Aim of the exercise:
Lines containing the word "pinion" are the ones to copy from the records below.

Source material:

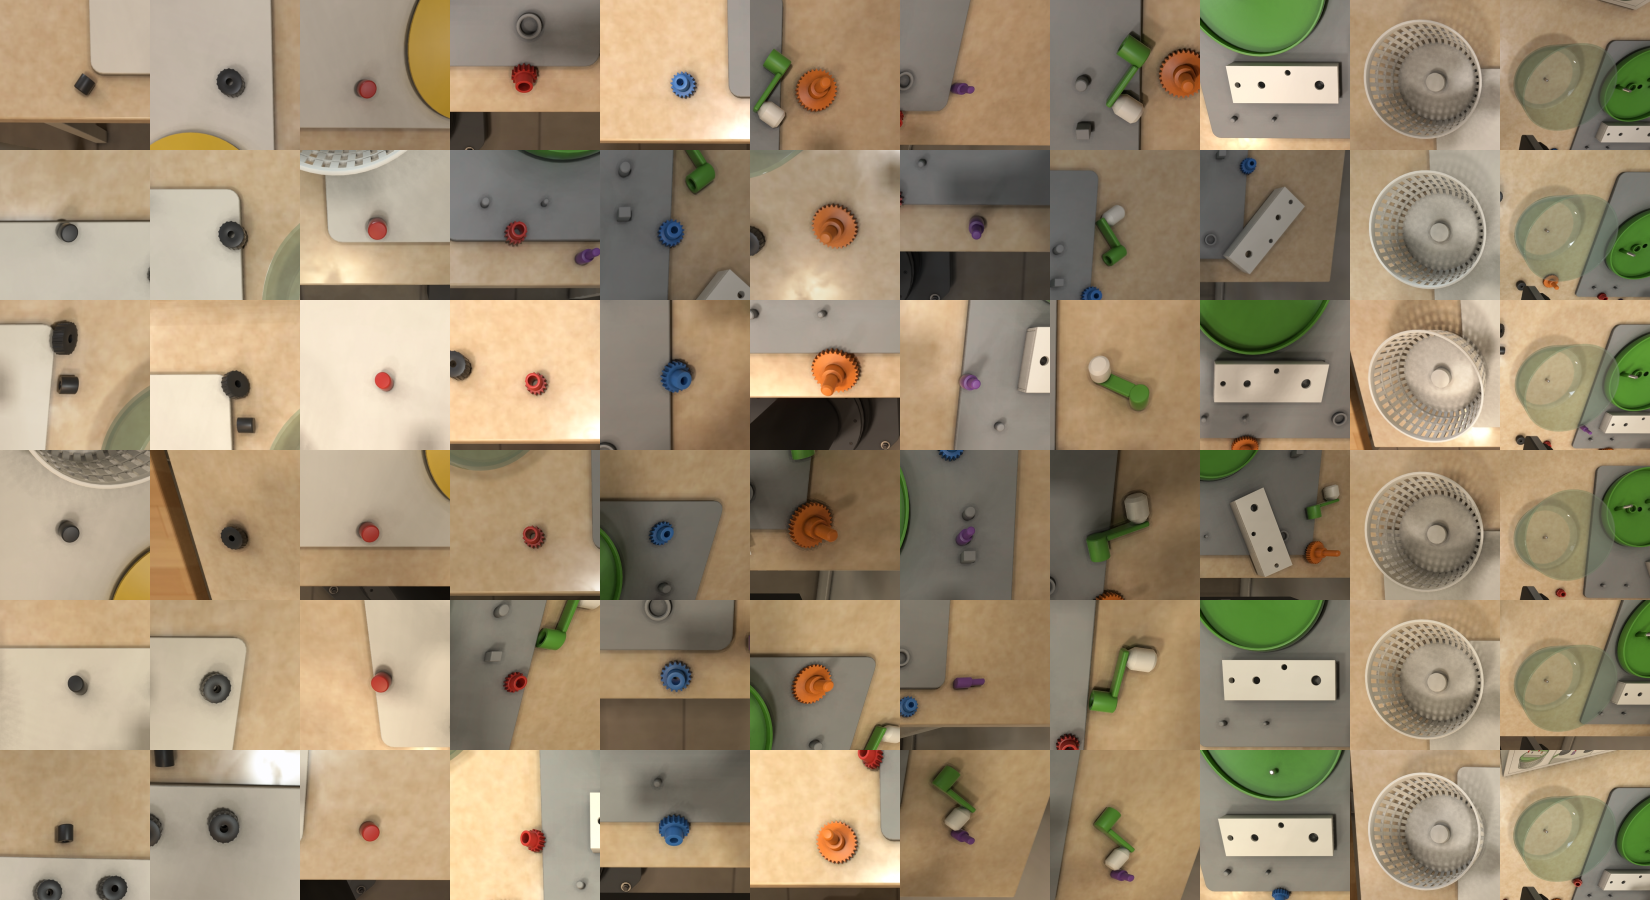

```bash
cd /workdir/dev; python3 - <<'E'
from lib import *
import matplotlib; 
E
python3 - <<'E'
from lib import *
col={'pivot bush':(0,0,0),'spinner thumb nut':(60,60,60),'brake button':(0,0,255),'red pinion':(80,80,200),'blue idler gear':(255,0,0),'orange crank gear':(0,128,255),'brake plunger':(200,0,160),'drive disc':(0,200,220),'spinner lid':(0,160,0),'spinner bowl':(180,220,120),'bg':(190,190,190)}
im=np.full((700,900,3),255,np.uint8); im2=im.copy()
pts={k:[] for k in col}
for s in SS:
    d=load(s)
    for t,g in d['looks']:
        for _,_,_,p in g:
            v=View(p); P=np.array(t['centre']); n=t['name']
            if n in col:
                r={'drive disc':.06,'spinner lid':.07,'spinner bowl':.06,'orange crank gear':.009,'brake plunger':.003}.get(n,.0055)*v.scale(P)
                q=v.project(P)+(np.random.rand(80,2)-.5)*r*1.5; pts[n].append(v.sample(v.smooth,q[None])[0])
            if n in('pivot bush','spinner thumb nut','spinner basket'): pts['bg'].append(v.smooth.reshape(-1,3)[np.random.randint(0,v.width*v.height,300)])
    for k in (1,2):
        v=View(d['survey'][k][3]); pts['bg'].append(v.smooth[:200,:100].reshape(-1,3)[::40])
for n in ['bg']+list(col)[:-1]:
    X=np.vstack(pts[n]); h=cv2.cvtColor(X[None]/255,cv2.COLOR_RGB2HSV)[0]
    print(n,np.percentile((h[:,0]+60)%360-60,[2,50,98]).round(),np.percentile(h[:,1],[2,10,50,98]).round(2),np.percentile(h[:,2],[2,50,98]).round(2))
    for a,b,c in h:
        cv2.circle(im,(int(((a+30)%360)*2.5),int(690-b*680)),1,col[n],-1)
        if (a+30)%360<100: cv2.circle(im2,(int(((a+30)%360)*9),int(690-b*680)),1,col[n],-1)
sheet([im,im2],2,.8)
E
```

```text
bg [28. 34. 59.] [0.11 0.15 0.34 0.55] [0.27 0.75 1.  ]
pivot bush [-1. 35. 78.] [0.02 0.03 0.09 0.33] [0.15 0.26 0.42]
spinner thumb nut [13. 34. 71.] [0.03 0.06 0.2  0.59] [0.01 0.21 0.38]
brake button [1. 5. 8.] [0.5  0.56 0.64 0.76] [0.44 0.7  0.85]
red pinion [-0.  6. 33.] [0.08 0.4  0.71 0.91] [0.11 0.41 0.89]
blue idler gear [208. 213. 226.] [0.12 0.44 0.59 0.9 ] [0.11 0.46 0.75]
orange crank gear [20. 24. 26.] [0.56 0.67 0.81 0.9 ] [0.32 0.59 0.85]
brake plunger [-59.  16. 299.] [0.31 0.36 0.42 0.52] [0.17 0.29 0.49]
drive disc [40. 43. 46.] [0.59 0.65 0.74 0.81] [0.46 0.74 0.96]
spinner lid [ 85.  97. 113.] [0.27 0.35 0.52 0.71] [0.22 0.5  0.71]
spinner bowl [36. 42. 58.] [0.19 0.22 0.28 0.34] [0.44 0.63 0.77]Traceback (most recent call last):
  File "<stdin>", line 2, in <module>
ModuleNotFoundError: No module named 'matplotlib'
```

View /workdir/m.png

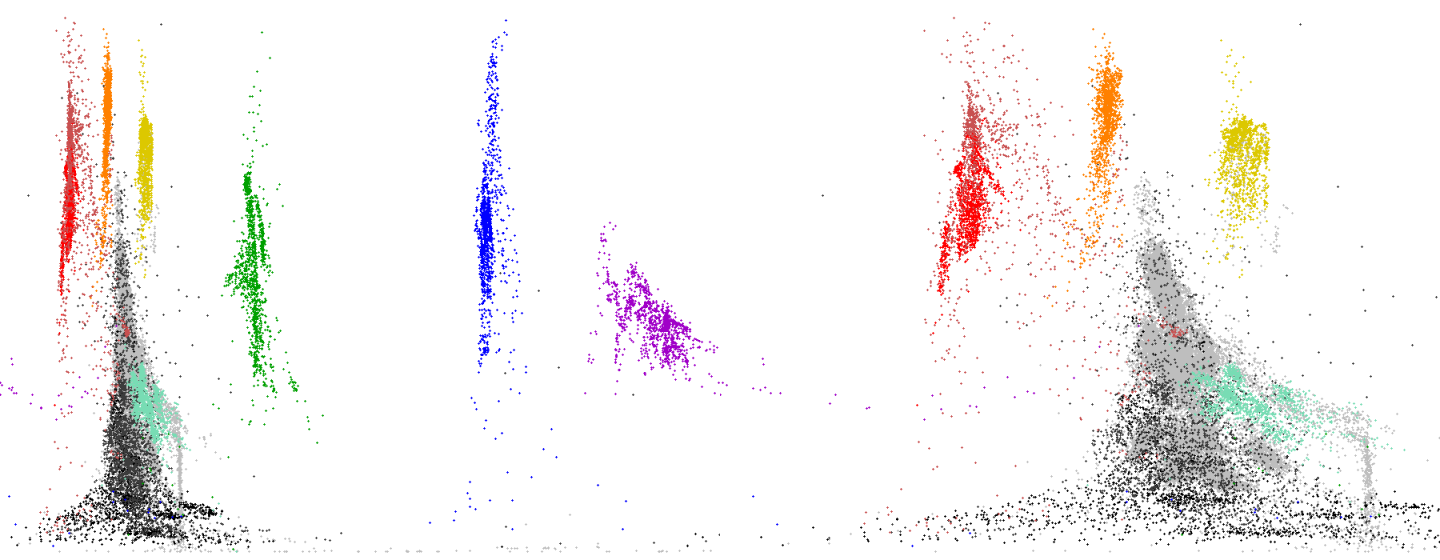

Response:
col={'pivot bush':(0,0,0),'spinner thumb nut':(60,60,60),'brake button':(0,0,255),'red pinion':(80,80,200),'blue idler gear':(255,0,0),'orange crank gear':(0,128,255),'brake plunger':(200,0,160),'drive disc':(0,200,220),'spinner lid':(0,160,0),'spinner bowl':(180,220,120),'bg':(190,190,190)}
red pinion [-0.  6. 33.] [0.08 0.4  0.71 0.91] [0.11 0.41 0.89]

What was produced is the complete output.